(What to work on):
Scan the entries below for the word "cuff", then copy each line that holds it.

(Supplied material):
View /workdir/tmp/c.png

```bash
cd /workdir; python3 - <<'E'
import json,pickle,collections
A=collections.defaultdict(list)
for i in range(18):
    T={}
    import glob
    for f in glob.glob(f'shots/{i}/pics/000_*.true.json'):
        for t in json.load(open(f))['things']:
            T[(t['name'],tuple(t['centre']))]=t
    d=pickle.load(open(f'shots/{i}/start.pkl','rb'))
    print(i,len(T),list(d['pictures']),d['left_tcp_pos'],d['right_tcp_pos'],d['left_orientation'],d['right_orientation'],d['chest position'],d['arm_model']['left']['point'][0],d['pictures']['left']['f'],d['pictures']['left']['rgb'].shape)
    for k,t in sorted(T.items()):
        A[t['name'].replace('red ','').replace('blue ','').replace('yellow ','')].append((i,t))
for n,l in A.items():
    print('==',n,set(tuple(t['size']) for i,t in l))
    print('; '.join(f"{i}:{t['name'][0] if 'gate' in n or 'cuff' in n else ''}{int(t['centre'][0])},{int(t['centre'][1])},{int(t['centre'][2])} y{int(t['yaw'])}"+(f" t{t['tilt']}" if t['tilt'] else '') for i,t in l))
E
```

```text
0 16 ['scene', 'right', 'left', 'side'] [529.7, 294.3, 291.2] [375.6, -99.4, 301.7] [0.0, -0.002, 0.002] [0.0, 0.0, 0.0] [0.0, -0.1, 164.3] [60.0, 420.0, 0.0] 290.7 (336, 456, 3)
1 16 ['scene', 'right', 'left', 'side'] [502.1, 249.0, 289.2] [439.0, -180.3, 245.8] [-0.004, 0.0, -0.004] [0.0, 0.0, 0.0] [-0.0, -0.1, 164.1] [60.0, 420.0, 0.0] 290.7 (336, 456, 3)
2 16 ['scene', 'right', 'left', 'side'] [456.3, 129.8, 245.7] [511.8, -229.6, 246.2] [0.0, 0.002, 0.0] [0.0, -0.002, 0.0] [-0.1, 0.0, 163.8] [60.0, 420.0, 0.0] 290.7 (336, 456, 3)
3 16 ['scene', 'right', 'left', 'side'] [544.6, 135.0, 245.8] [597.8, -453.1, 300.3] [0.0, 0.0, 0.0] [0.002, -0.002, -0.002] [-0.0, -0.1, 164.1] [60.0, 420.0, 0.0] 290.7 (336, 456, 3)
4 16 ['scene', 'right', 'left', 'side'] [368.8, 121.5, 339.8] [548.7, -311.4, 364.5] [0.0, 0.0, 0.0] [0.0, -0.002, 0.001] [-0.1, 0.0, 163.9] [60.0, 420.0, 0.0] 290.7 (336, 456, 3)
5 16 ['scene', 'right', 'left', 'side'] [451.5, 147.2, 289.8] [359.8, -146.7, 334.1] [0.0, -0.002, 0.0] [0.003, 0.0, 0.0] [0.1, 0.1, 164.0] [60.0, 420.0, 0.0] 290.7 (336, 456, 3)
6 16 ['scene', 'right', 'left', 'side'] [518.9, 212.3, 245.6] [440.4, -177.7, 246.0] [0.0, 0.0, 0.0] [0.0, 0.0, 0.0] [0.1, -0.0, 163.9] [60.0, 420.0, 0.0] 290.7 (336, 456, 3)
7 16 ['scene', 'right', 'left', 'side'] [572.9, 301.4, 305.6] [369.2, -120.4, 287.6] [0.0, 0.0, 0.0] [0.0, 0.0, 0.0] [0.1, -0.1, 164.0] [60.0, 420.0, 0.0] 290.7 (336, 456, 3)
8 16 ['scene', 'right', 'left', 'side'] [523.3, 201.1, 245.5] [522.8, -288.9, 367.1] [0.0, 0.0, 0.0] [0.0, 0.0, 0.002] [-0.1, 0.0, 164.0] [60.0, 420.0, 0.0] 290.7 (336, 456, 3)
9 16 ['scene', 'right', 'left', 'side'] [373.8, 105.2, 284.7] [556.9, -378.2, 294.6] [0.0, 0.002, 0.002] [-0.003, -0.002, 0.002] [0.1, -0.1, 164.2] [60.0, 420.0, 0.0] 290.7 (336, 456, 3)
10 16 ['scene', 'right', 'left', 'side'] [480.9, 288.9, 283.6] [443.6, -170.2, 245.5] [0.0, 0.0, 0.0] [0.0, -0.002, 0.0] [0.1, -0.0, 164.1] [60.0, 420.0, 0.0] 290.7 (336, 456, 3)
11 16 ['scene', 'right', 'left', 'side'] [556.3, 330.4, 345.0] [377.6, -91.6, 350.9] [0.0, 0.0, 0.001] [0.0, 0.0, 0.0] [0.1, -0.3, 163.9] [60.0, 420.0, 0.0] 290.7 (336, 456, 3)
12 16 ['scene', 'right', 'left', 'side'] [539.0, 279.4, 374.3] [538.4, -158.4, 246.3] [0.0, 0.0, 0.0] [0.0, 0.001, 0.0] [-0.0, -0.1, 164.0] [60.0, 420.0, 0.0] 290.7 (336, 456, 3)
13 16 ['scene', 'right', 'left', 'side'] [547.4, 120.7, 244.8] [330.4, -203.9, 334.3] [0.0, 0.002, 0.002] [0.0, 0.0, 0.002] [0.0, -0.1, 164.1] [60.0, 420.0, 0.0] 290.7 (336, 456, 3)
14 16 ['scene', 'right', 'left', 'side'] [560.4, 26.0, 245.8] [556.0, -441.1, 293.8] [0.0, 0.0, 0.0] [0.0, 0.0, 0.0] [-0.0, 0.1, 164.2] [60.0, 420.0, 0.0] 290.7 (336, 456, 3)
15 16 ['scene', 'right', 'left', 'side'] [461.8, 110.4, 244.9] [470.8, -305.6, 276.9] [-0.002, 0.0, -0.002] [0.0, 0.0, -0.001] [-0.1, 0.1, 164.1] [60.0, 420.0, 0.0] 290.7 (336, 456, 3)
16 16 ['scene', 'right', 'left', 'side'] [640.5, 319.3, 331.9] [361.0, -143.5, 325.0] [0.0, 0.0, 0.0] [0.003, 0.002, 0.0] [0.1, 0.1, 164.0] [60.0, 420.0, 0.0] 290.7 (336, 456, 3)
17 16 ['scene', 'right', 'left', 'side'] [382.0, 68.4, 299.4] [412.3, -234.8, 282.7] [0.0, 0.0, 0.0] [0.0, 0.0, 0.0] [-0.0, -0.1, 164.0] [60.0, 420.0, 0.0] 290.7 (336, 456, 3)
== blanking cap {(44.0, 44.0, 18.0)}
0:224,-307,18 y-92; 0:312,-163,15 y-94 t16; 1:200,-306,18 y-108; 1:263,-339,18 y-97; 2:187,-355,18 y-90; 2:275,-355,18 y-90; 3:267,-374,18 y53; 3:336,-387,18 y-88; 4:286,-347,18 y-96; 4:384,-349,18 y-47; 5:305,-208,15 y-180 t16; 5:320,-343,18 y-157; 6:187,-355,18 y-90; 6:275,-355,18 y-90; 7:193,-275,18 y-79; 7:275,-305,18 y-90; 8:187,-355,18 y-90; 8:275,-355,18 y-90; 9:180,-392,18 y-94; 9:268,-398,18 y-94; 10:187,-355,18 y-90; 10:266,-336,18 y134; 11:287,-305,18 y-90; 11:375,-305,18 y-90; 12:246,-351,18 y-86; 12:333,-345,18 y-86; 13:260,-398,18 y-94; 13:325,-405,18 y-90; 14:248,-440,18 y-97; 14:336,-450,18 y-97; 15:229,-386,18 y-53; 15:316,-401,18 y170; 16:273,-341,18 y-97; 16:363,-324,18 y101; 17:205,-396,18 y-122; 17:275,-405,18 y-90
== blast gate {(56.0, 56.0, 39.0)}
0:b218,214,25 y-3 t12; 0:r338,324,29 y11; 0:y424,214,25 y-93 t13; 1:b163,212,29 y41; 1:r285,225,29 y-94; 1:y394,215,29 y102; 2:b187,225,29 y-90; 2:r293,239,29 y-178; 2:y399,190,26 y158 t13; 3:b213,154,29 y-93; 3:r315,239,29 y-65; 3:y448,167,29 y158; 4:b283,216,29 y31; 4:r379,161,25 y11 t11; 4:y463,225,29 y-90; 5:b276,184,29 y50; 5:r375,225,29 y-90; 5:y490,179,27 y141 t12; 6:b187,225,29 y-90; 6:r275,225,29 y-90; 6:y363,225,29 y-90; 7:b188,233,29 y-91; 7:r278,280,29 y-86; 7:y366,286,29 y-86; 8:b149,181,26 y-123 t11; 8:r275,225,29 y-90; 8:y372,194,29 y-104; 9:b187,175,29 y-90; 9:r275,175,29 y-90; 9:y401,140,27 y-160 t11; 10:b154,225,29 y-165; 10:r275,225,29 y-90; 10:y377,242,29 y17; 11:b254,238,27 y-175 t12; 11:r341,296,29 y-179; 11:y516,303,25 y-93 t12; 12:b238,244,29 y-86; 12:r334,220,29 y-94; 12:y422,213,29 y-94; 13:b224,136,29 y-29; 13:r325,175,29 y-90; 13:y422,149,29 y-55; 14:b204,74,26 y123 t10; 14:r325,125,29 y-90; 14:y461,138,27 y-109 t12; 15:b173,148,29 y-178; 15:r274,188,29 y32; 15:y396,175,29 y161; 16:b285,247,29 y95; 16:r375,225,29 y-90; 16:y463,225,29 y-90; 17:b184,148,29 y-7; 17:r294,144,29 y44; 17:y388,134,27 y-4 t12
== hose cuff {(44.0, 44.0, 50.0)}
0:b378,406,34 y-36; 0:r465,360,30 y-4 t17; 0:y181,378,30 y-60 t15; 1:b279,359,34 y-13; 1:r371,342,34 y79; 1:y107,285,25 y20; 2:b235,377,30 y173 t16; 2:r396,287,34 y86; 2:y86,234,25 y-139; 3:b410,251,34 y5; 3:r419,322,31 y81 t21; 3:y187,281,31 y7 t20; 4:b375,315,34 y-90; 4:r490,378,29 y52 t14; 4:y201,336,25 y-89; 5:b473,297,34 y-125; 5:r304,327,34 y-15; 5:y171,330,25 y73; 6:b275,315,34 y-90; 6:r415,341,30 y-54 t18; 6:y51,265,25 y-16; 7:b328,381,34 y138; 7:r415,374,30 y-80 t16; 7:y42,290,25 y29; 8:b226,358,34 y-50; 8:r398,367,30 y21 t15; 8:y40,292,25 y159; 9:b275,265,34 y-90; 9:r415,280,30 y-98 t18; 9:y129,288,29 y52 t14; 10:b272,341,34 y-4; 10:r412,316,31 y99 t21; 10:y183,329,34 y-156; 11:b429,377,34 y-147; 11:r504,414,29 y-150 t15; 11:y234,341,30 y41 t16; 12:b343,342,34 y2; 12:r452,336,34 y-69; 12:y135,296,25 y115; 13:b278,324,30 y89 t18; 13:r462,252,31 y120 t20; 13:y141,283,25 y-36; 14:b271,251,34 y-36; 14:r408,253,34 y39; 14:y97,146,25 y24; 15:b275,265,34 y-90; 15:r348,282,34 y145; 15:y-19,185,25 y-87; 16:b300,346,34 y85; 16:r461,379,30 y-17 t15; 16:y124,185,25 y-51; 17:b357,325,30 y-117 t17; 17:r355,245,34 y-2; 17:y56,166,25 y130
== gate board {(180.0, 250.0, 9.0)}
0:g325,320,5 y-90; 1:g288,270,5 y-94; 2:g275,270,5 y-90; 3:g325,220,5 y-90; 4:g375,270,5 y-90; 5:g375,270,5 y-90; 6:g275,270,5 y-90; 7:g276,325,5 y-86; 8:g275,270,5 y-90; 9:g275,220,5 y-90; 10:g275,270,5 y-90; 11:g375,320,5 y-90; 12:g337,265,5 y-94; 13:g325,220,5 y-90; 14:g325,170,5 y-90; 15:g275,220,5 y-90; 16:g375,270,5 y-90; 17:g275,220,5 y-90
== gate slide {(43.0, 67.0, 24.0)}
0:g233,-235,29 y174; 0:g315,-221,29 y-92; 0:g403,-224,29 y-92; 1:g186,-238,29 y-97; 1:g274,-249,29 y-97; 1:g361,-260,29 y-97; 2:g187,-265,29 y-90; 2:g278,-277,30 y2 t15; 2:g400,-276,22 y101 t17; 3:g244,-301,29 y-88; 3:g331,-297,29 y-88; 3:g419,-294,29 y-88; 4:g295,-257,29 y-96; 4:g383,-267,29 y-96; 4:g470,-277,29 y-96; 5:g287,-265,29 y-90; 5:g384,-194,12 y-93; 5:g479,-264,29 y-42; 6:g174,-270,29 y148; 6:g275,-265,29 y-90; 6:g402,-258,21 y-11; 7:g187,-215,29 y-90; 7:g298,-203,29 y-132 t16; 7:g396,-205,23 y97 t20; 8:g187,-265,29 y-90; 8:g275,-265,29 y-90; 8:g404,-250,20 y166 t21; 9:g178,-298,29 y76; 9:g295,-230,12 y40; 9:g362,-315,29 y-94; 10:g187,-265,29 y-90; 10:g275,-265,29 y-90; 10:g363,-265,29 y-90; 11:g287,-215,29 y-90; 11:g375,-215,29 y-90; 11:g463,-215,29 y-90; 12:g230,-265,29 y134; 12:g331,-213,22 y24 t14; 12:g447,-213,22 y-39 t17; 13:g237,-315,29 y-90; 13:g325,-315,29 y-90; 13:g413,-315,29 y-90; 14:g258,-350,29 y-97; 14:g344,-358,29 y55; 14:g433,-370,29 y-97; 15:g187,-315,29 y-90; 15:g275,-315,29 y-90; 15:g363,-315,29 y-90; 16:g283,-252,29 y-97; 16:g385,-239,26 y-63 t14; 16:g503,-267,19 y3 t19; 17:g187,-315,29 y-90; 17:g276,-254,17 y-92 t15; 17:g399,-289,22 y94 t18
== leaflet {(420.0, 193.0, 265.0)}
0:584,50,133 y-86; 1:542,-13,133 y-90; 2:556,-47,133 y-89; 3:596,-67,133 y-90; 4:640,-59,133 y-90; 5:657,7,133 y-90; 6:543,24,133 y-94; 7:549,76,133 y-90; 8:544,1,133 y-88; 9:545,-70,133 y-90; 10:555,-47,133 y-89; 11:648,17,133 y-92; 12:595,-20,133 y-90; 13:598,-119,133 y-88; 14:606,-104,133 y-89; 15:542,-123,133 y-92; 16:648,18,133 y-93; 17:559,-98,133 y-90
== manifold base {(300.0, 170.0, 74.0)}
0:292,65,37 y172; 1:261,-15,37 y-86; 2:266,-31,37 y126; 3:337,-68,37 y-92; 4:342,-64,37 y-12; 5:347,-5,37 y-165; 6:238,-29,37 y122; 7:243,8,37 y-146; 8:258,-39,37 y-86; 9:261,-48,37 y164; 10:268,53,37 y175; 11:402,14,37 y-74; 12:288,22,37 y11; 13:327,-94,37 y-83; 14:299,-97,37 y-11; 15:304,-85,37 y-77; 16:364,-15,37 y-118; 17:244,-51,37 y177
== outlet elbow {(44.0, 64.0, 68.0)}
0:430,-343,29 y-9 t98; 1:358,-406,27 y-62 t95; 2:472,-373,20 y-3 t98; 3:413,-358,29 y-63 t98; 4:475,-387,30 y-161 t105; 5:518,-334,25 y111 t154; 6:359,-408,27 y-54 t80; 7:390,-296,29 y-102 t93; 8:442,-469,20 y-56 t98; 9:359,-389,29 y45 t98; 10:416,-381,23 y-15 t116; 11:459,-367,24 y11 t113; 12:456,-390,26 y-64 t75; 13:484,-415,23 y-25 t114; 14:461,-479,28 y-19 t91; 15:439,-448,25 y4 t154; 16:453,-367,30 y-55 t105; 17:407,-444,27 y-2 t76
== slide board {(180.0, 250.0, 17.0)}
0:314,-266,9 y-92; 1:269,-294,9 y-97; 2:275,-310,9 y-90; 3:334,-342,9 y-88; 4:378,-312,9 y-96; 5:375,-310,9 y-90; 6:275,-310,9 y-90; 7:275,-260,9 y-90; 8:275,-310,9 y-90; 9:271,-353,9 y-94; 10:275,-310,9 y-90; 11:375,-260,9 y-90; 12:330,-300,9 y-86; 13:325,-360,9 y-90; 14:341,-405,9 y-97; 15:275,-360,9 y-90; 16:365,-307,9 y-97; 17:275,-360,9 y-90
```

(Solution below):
    print('; '.join(f"{i}:{t['name'][0] if 'gate' in n or 'cuff' in n else ''}{int(t['centre'][0])},{int(t['centre'][1])},{int(t['centre'][2])} y{int(t['yaw'])}"+(f" t{t['tilt']}" if t['tilt'] else '') for i,t in l))
== hose cuff {(44.0, 44.0, 50.0)}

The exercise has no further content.